Making a spirited speech, Chavan said India needed cooperation with the international community in the nuclear field as its own uranium resources are not adequately exploited, preventing adequate utilisation of atomic plants.

The bill was taken up for consideration after days of intense bitterness between the government and opposition parties over the language regarding supplier liability.

A clause on supplier was subsequently rephrased after negotiations with the opposition including a couple of meetings convened by Finance Minister Pranab Mukherjee to break the deadlock.

The original version of the amendment had come under sharp attack from the BJP and Left parties as it provided for proving the “intent” of a supplier of causing an accident if an operator were to claim compensation.

The parties had contended that it was impossible to prove an intent on the part of suppliers or their employees in case of an accident.

The controversial word “intent” found its mention in an earlier government amendment, which was different from the one recommended by the Parliamentary Committee that examined the bill.

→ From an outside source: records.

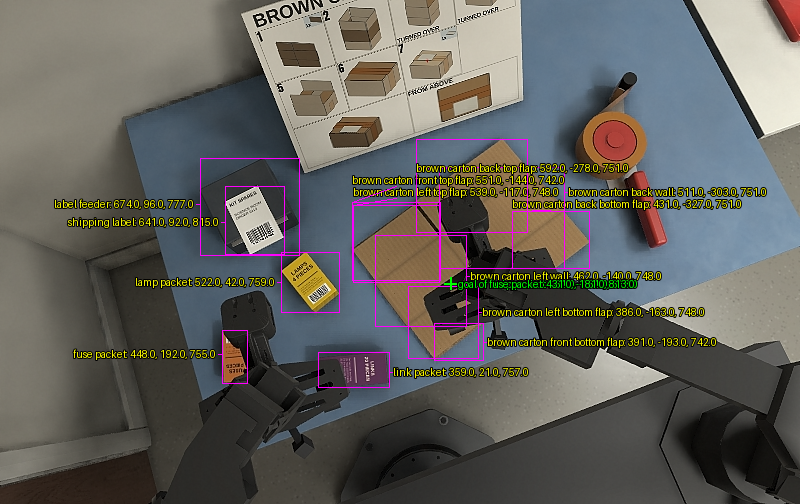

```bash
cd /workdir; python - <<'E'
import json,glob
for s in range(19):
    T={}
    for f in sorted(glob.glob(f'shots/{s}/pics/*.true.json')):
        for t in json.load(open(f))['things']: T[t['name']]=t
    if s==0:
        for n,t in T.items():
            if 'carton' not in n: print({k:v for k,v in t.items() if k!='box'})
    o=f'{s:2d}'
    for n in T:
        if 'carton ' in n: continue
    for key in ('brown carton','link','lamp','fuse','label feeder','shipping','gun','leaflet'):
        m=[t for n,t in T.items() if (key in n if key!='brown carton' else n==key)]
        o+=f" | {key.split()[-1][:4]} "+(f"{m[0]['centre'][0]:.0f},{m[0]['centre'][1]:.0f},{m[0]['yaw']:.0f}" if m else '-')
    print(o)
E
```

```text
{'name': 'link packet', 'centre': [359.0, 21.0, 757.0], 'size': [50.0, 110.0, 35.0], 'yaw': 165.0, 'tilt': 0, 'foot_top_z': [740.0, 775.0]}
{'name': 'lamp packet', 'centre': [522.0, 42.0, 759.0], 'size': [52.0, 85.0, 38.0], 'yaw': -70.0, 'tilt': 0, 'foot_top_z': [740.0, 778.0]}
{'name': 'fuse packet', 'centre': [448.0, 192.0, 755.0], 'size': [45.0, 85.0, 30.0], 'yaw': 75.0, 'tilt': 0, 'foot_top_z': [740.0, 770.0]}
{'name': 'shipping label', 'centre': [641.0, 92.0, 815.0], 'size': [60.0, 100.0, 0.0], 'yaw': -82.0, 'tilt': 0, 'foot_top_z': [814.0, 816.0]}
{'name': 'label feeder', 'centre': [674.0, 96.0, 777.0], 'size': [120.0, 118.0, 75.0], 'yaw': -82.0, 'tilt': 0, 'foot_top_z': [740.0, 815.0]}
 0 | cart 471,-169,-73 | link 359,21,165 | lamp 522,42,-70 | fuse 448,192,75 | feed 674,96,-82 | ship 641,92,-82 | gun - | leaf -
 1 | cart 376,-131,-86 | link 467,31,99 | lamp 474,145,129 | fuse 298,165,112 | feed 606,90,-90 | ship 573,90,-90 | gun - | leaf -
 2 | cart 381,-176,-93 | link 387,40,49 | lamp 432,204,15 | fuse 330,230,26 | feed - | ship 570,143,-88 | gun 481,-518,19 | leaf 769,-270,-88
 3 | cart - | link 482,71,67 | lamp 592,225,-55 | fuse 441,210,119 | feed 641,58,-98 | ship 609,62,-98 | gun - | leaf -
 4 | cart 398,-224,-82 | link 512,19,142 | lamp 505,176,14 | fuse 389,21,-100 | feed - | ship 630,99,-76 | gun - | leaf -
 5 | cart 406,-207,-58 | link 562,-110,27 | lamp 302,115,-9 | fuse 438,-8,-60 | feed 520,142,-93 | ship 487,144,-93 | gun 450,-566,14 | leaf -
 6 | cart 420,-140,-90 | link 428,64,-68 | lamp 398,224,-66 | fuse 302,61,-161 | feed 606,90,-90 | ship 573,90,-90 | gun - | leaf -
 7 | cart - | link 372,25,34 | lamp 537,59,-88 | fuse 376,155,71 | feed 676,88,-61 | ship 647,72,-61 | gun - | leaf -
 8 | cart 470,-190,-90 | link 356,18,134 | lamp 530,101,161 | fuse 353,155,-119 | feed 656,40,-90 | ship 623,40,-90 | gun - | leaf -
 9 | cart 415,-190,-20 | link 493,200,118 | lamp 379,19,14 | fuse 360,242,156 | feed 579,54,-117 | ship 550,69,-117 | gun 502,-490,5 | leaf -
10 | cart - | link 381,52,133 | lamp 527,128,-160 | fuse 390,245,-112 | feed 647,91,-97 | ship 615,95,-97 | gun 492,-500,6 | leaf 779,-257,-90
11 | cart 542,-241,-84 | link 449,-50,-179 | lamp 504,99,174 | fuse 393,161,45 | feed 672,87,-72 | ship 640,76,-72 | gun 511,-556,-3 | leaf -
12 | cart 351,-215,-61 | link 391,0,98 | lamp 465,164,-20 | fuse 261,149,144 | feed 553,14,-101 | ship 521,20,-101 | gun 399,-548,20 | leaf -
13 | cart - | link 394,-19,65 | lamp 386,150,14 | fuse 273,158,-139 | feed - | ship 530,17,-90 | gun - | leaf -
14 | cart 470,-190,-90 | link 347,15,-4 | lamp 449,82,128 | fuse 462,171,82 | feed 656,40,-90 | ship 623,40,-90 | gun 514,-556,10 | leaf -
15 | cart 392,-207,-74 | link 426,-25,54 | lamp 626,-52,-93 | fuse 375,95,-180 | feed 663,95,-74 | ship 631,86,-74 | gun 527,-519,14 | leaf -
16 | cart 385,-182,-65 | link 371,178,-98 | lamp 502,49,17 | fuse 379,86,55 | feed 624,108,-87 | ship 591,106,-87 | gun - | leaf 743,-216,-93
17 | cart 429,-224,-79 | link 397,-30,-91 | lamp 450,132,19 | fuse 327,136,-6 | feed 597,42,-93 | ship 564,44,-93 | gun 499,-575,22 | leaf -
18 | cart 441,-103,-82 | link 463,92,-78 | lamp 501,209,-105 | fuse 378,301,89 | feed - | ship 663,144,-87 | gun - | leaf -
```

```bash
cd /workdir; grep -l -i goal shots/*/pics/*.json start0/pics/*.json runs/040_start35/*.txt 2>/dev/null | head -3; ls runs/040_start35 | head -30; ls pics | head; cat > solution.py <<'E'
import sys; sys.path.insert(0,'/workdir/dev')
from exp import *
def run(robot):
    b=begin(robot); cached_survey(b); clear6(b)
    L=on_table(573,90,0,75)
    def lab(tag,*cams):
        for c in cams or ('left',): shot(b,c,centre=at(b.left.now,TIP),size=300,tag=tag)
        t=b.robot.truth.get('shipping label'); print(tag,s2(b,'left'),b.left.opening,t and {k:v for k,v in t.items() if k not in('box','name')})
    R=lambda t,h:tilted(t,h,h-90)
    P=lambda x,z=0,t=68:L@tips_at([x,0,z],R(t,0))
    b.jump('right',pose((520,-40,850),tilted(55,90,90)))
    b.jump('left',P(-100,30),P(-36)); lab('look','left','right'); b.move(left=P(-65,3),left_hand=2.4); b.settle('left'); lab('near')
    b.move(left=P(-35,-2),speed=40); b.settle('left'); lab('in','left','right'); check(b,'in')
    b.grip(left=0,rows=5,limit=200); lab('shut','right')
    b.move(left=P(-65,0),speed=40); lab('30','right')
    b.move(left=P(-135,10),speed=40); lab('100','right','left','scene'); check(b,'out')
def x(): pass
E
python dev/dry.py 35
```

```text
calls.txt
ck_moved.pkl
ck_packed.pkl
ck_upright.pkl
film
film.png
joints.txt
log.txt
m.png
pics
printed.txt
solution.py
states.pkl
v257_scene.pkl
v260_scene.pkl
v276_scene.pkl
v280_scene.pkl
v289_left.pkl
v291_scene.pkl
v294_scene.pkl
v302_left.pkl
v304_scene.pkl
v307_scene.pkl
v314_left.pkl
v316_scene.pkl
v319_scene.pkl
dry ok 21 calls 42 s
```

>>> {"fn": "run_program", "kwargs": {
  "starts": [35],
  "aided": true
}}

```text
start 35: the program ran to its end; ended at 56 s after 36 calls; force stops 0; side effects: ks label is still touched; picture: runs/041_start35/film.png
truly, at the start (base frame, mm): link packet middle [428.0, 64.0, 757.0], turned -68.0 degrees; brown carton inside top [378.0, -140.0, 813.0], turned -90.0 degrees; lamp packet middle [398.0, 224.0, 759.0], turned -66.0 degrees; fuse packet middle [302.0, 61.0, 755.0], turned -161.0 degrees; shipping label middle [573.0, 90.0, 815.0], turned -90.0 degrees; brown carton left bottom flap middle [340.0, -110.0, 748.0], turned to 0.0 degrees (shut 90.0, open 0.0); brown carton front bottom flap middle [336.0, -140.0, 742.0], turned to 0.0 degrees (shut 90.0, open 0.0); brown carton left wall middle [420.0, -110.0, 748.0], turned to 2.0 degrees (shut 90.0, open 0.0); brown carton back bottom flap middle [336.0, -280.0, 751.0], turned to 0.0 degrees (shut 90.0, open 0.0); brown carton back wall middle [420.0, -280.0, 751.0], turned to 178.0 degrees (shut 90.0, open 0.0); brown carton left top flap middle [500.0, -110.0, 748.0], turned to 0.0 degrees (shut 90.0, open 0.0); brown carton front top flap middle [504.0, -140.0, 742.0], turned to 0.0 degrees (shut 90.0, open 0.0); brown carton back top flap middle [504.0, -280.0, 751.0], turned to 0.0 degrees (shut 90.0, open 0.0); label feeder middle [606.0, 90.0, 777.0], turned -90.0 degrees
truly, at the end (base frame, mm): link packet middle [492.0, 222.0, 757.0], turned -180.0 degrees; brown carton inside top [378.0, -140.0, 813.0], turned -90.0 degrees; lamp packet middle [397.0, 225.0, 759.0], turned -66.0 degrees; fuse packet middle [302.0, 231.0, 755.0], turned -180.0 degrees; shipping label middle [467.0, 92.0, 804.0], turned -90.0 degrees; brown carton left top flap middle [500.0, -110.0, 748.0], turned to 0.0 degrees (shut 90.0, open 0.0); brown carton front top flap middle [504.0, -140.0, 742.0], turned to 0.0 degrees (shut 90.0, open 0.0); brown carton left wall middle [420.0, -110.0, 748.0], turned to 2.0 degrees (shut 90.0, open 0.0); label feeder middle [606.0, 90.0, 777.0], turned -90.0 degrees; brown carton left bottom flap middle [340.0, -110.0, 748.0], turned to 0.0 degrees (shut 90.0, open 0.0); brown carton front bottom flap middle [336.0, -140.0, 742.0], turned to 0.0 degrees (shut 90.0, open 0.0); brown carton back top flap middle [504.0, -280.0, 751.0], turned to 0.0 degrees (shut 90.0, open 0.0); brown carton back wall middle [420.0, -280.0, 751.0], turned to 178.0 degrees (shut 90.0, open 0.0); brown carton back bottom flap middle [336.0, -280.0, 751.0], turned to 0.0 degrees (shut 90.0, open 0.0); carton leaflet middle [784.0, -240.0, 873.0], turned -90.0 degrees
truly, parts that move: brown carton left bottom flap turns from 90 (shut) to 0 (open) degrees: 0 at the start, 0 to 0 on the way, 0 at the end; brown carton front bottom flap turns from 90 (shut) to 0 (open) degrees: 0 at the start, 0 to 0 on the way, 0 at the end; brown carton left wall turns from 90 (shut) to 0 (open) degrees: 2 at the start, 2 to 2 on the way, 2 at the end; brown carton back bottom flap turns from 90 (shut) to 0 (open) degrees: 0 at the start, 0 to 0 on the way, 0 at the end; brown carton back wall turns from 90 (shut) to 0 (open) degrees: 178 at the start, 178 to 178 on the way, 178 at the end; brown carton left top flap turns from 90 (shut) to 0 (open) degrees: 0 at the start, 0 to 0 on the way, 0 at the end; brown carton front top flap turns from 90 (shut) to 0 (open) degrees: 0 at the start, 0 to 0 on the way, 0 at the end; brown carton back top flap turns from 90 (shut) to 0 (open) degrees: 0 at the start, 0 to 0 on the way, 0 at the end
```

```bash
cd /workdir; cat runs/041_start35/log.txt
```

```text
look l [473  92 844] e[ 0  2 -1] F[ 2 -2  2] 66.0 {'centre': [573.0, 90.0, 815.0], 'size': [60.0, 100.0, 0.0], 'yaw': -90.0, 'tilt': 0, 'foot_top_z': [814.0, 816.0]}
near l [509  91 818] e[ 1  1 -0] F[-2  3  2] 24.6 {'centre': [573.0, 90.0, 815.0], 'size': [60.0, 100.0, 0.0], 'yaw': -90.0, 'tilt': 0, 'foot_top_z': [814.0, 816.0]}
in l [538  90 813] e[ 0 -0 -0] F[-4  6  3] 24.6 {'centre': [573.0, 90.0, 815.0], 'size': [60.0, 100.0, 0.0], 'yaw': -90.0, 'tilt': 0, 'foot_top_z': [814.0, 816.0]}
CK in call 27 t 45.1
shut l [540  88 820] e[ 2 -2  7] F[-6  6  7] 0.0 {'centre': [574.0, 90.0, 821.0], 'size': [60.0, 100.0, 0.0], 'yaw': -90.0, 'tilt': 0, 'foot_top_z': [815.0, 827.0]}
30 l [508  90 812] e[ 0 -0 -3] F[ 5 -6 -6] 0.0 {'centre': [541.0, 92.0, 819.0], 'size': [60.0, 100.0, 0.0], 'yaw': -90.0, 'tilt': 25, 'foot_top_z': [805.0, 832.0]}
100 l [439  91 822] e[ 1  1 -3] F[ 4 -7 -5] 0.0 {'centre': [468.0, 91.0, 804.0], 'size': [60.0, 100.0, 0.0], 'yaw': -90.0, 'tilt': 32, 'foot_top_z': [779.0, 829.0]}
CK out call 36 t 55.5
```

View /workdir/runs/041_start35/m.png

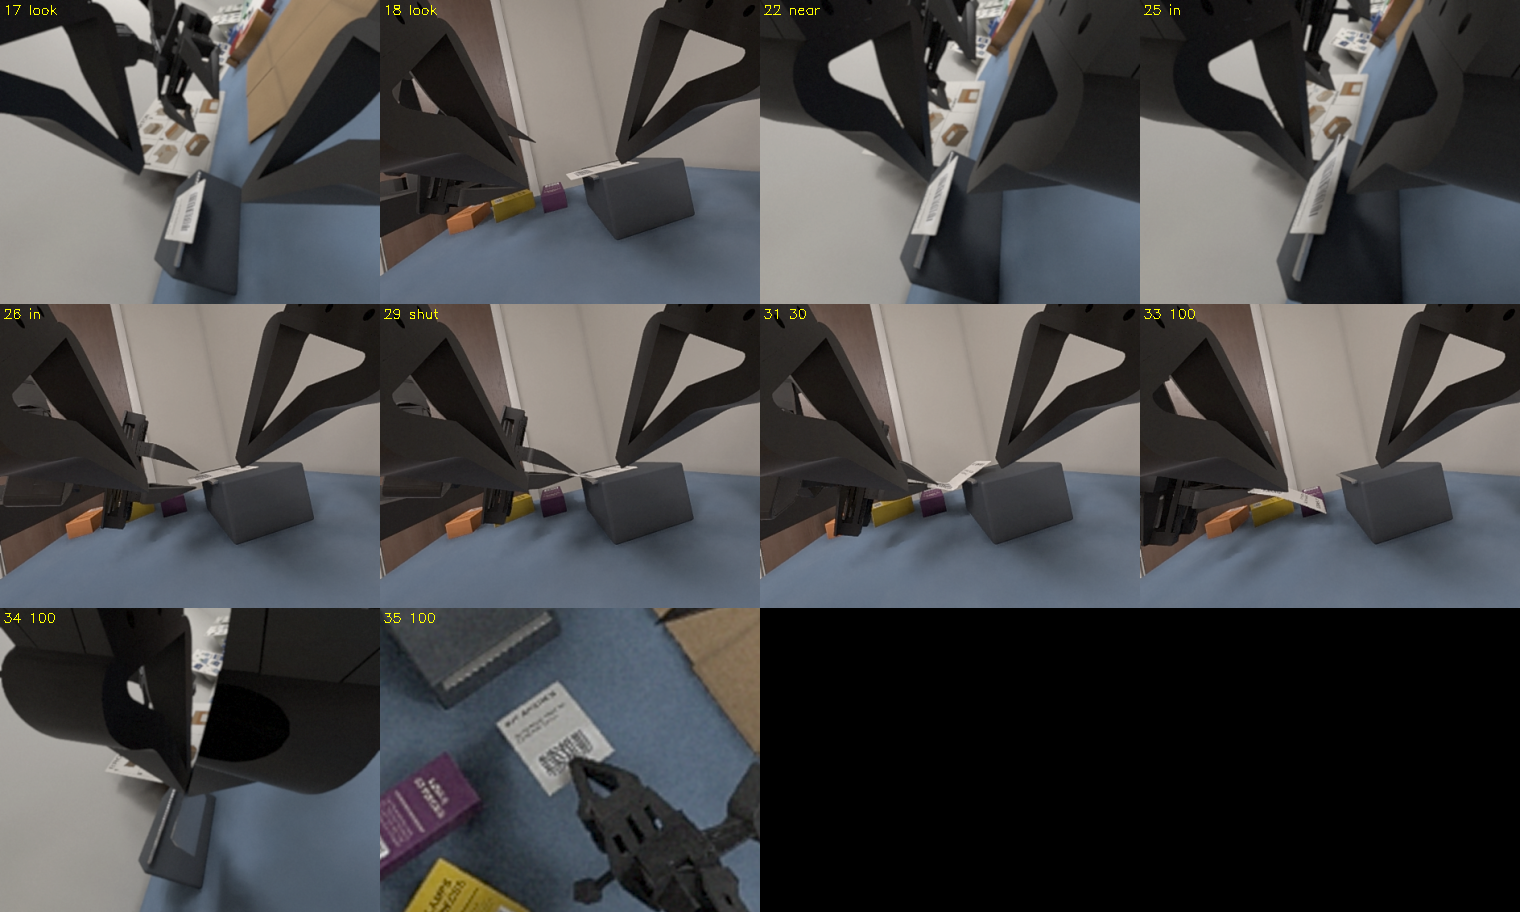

On questions over the clause under which the government will be taking full responsibility of liability for plants not run by the government, Chavan said this had been done to prevent any insurance company official from visiting “certain” installations for strategic reasons.

He said the government is in talks with four companies from the US, France, Japan and Russia for supplying of reactors.

The minister also insisted that the cost of nuclear power would be comparable with coal-based energy.

With regard to the country’s domestic nuclear programme, Chavan said work is going on for development of Thorium-based programme as part of energy security.

He also allayed apprehensions on account of management of nuclear waste, saying spent fuel would be reprocessed and the residue would be carefully stored.

Chavan also said there was a need for taking a relook at the Public Liability Act of 1991, enacted after the Bhopal gas tragedy, as the compensation amount is too low at Rs 25,000 for death.

After Chavan responded to all the queries raised by members, the Prime Minister reminded him that he had forgotten to give clarification to the question asked by Satish Mishra (BSP).

Mishra wanted to know the period by which a victim could claim compensation. Chavan said the period was 20 years.

He said the country has 1,47,000 tonnes of known uranium resources but in certain areas like those in Meghalaya and Andhra Pradesh, mining is yet to begin because of “local” and environmental reasons.